The final Emancipation Proclamation, issued January 1, 1863, authorized the recruitment of blacks into the Union Army, which abolitionist leaders such as Frederick Douglass had been urging since the beginning of armed conflict. By the end of the war, almost 200,000 black soldiers and sailors had fought for the Union and freedom.

The Emancipation Proclamation opposed discrimination. It allowed black slaves to serve in the army and get other jobs, or continue to work on plantations, as employees making money. However it was limited in many ways. It did not apply to slaves in border states fighting on the Union Side. It didn’t even affect slaves in southern areas already under Union control. Without a doubt, the states in rebellion did not act on Lincoln’s order. But the proclamation did show Americans that the Civil War was now being fought to end slavery.

This great document helped shatter the issue of slavery. Slavery was completly crushed with the 13TH Amendment. Black soldiers lead a celebration among South Carolina slaves for the Emancipation Proclamation on January 1, 1863. For decades after the Civil War, African-Americans made it a folkway to celebrate Emancipation Day.

The decision to use the blacks as soldiers was by no means universally popular and was also selfishly motivated. During the war, many whites believed that blacks would make poor soldiers. Some whites stated that they would run at the first sign of danger! The blacks were not allowed to fight until needed. They were offered the same rights as the white soldiers, but discrimination always interfered.

Most black soldiers did not receive equal pay and benefits. Even whites who supported the idea of blacks in army were harassed. The Confederacy objected strongly to the North’s use of black soldiers because they grew fearful of losing slaves to the Union armies. The Confederate government threatened to kill or enslave any captured officers or enlisted men of black regiments. The 1st Kansas, the first black regiment to be formed, held the center of the Union line, while fighting the Confederate force under General Douglas Cooper. They advanced to within fifty paces of the Confederate line and exchanged fire for some twenty minutes until the Confederates broke and ran. General Blunt, their general, wrote after the battle, “I never saw such fighting as was done by the Negro regiment. The question if Negroes will fight is settled. They make better soldiers in every respect than any other troops I have ever had under my command.” After this battle, black soldiers began to receive some respect.
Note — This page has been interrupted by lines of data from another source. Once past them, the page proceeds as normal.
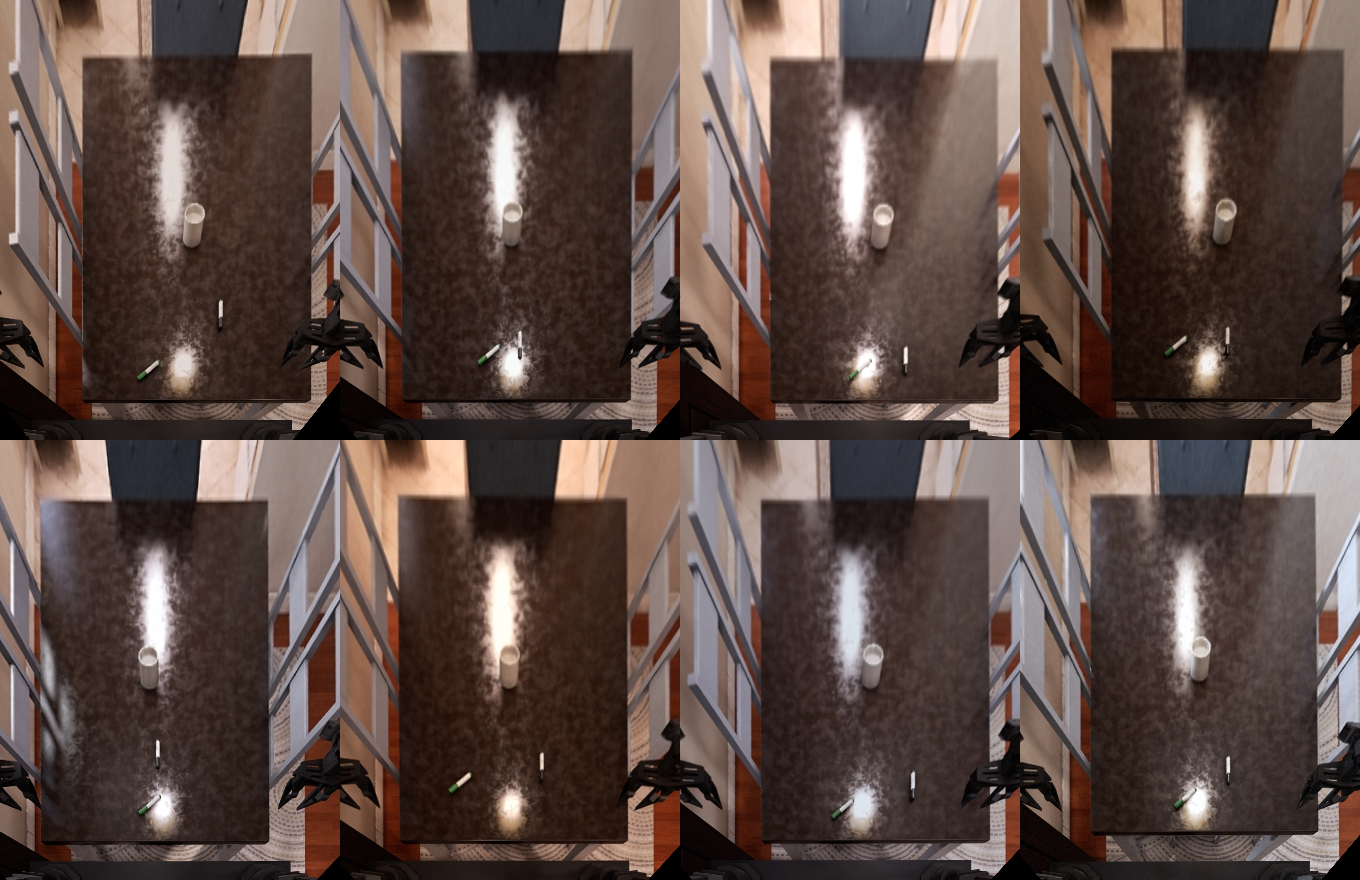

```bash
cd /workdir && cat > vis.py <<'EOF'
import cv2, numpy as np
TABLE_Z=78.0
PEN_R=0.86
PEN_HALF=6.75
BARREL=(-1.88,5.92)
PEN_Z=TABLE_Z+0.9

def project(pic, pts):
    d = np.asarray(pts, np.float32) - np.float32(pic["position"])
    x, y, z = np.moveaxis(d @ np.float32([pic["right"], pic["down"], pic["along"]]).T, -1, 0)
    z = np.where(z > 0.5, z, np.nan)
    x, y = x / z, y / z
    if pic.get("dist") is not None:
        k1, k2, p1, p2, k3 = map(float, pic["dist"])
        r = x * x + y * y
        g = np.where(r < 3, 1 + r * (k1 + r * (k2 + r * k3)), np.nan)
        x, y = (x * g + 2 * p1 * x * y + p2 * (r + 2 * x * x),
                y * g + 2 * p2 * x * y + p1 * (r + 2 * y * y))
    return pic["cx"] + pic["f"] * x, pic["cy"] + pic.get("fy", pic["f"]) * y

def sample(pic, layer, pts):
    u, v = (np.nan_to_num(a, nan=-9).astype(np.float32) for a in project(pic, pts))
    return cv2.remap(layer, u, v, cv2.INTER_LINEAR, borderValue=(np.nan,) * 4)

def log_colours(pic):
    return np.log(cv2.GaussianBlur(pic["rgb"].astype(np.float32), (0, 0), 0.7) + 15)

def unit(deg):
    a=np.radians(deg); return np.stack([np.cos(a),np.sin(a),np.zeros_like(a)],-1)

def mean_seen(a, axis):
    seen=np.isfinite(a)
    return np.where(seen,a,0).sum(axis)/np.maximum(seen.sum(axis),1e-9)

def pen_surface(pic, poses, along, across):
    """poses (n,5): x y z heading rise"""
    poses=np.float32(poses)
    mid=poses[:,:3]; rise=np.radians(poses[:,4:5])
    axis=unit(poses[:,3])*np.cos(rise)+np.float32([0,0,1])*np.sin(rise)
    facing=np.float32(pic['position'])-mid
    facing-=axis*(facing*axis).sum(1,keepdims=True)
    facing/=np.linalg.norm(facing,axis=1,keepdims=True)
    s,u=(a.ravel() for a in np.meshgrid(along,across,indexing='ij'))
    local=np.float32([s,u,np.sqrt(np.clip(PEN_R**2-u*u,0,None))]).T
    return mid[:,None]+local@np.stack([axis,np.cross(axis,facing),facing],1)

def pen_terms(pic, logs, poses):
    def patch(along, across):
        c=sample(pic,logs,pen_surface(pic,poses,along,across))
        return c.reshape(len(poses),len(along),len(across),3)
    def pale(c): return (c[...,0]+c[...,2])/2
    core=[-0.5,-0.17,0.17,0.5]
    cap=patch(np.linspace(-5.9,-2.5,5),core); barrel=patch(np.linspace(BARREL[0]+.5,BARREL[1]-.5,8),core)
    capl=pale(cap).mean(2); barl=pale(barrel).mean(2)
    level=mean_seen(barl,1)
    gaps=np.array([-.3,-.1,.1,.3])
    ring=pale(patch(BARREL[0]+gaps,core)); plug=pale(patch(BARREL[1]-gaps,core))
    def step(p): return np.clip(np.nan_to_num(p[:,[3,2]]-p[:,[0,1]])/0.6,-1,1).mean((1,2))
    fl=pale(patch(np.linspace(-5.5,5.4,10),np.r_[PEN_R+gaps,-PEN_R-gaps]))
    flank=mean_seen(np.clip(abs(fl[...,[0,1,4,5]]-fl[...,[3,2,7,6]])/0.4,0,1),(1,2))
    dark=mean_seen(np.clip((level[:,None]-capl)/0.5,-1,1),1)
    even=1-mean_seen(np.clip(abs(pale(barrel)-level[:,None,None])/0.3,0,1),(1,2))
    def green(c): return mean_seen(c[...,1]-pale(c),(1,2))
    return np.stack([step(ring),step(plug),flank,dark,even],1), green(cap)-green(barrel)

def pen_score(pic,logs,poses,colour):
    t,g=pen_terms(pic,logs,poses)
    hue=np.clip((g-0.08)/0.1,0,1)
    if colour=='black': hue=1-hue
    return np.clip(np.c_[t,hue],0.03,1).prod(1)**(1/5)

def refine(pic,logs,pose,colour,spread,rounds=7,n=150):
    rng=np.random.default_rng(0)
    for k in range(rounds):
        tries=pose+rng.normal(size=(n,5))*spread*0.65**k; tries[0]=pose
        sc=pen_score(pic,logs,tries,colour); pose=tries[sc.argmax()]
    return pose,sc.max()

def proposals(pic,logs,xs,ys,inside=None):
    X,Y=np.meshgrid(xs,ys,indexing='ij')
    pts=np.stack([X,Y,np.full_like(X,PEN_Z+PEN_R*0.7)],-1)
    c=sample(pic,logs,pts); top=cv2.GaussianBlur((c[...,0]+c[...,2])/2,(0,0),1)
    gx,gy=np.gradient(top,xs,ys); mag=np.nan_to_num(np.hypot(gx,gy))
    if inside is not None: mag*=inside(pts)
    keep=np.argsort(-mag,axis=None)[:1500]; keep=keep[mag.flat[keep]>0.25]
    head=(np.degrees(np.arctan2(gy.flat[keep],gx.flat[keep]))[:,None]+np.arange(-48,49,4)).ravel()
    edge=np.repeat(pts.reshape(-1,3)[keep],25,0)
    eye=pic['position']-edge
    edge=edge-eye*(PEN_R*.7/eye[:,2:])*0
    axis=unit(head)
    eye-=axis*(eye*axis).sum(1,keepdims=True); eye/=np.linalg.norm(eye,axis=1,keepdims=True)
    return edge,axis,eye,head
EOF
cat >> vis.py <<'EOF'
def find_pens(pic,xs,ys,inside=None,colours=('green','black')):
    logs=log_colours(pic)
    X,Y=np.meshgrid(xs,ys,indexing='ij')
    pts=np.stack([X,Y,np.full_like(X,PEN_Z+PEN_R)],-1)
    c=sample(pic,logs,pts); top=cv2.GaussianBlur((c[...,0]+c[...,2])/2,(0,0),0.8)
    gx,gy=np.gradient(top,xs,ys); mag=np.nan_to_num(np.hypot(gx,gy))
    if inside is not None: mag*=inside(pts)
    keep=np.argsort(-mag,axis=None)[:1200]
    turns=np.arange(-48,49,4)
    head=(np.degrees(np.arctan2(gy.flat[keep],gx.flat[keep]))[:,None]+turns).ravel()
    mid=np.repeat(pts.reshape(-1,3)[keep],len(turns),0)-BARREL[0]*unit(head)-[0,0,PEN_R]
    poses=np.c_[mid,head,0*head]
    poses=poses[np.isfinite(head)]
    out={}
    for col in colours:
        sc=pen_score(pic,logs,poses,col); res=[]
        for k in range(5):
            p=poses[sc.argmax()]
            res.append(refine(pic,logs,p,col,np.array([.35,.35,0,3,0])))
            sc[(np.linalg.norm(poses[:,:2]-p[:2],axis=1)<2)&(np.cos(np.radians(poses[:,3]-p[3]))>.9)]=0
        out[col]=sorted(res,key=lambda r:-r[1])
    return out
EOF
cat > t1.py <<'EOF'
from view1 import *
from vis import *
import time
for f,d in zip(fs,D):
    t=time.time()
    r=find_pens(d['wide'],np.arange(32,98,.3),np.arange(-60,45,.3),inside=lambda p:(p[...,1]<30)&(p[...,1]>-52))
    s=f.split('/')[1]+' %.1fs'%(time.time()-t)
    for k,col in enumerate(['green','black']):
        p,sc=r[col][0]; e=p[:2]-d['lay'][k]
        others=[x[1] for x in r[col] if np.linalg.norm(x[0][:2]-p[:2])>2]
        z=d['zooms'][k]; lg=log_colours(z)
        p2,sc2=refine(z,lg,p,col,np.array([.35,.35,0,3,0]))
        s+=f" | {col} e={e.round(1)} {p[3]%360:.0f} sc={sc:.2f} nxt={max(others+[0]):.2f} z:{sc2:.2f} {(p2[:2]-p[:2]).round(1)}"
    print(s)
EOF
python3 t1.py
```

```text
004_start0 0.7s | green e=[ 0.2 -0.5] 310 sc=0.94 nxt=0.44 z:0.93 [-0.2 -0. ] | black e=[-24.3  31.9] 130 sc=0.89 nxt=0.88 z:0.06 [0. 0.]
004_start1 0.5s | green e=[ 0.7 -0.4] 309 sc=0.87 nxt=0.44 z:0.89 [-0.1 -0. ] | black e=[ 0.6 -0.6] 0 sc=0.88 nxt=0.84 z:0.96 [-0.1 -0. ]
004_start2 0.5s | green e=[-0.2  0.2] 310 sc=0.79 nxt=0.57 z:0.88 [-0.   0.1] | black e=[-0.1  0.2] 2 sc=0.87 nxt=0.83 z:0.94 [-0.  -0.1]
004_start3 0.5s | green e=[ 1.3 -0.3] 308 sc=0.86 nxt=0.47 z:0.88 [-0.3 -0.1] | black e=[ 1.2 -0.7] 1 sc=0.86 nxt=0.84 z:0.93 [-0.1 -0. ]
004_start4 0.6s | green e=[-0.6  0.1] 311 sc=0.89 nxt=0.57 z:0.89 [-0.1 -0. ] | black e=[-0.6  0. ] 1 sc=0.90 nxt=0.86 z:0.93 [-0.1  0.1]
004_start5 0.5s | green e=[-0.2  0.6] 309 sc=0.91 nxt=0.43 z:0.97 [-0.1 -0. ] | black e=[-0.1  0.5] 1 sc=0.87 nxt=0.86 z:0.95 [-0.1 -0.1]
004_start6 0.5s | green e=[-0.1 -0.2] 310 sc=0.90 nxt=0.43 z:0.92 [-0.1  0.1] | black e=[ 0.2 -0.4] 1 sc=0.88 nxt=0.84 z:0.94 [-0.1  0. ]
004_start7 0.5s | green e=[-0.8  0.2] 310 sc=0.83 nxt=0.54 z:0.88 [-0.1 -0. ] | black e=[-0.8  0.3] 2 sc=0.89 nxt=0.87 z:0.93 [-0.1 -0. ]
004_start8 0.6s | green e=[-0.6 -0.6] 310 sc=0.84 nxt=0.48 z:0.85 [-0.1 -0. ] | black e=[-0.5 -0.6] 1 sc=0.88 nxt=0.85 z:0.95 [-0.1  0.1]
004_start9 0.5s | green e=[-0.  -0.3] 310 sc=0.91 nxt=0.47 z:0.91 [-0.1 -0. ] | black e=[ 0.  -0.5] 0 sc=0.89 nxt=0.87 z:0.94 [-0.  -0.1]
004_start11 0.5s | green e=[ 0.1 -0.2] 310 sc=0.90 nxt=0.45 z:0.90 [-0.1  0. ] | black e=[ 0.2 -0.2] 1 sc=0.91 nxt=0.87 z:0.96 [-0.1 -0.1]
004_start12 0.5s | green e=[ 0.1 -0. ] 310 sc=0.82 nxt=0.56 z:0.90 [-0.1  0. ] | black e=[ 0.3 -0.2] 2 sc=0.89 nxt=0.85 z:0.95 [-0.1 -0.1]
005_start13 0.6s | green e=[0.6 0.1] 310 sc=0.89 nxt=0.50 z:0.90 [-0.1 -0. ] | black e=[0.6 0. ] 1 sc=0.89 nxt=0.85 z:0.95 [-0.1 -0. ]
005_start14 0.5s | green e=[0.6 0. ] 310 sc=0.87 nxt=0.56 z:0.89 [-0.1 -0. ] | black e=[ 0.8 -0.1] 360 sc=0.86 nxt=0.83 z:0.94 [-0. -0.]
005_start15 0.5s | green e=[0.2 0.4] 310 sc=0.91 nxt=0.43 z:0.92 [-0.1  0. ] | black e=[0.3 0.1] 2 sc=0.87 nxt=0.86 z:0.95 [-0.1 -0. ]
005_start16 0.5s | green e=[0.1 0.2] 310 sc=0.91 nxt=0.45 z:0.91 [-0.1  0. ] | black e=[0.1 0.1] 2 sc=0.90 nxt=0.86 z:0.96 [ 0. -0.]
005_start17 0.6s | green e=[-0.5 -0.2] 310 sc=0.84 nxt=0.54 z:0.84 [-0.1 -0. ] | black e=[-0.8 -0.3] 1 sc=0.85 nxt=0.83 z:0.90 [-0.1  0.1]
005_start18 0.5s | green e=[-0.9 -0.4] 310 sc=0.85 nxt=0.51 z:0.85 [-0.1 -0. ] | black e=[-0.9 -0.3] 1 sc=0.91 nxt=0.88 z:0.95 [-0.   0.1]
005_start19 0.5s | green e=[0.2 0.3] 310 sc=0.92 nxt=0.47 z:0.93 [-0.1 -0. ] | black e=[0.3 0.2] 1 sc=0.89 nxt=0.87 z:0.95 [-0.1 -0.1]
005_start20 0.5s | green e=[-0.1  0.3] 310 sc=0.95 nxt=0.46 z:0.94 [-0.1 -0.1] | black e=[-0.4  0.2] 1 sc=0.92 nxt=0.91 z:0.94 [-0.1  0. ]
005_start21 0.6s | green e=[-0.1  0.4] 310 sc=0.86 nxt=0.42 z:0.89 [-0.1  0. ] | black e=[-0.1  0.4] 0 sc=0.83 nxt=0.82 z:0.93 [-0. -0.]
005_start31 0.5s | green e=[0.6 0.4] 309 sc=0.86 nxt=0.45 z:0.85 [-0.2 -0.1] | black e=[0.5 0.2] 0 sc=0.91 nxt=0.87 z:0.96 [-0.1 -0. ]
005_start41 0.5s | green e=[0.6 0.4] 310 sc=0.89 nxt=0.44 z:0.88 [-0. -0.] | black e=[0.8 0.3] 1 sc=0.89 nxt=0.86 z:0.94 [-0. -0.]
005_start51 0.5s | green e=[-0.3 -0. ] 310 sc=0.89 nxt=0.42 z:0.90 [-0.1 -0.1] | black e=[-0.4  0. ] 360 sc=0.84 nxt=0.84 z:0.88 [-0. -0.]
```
The Emancipation Proclamation added moral force to the Union cause and strengthened the

Union both militarily and politically. As a milestone along the road to slavery’s final

destruction, the Emancipation Proclamation had assumed a place among the great documents of human freedom. The nightmare of slavery was over but a new one was to begin. One that still exists today. One that does not shrink but rather grows. Racism was and is upon us. With the arrival of the 20TH century, tens of thousands of African Americans left the farms of the South to travel north in search of justice, economic independence and hopeful of a new beginning, found themselves crowded into the poorest sections of cities, facing poverty, hatred, intolerance and indifference.